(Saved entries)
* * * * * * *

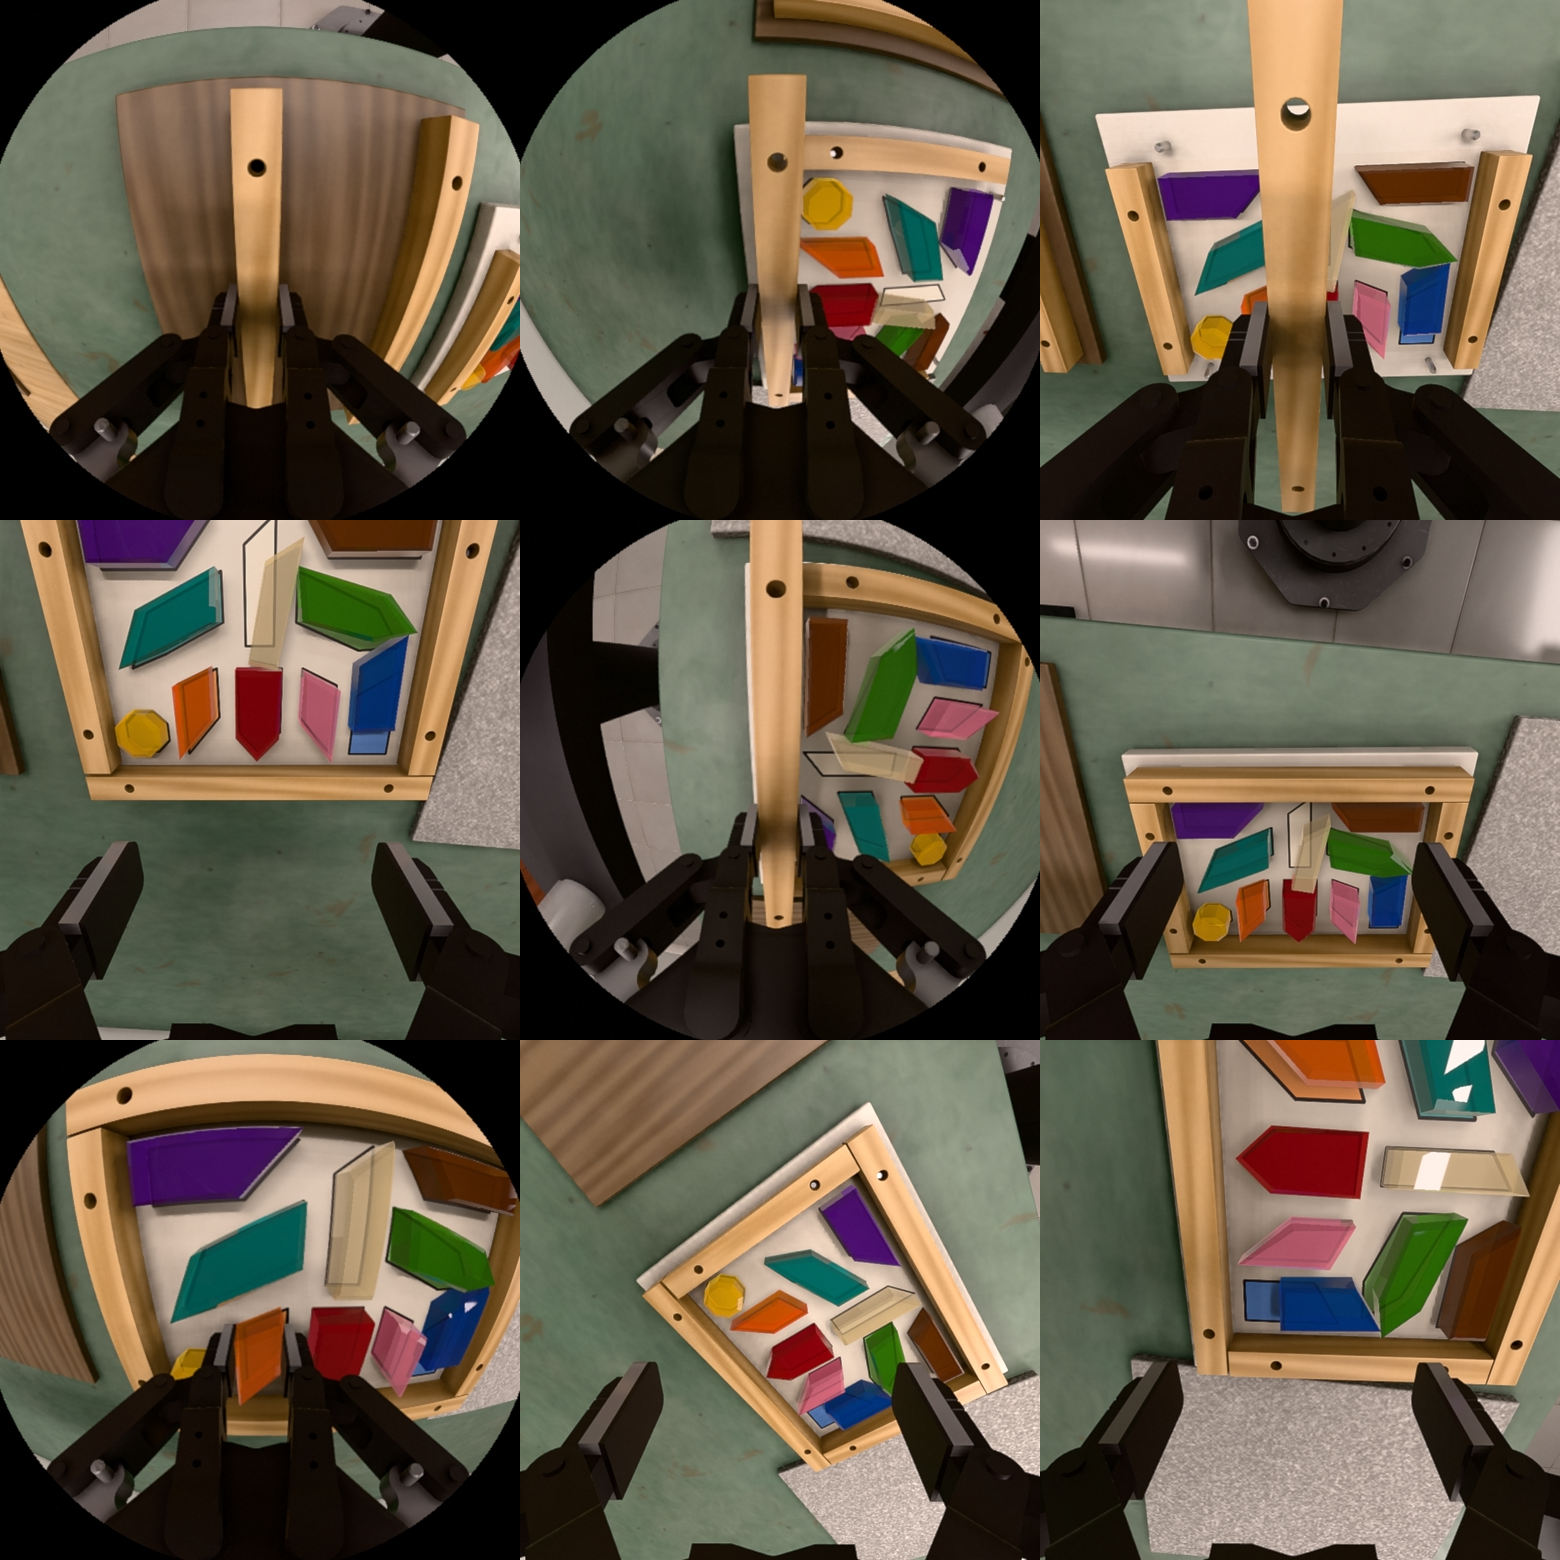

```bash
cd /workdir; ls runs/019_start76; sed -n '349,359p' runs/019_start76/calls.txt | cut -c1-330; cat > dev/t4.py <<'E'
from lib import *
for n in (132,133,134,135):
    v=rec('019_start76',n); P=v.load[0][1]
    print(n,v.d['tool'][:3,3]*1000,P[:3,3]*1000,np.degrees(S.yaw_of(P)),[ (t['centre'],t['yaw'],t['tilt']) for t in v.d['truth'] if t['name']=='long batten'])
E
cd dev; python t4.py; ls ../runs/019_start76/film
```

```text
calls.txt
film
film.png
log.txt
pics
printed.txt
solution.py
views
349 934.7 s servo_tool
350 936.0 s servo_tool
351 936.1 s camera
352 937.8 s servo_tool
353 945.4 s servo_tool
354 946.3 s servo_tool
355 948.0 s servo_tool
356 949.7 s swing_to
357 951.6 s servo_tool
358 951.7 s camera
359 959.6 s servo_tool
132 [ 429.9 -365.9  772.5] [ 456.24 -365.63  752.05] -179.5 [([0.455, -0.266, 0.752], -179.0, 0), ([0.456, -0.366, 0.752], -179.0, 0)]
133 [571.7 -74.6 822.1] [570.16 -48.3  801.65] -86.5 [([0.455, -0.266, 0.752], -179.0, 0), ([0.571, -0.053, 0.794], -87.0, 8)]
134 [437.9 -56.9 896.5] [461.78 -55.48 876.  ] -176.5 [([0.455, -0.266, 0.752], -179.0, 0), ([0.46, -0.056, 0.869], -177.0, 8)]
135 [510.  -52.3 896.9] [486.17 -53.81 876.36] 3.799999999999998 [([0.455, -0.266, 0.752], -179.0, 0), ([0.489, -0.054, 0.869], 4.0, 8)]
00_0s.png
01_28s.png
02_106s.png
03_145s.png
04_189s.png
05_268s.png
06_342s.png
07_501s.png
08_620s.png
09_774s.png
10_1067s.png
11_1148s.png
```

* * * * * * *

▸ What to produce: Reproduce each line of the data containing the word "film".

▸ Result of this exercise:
cd dev; python t4.py; ls ../runs/019_start76/film
film
film.png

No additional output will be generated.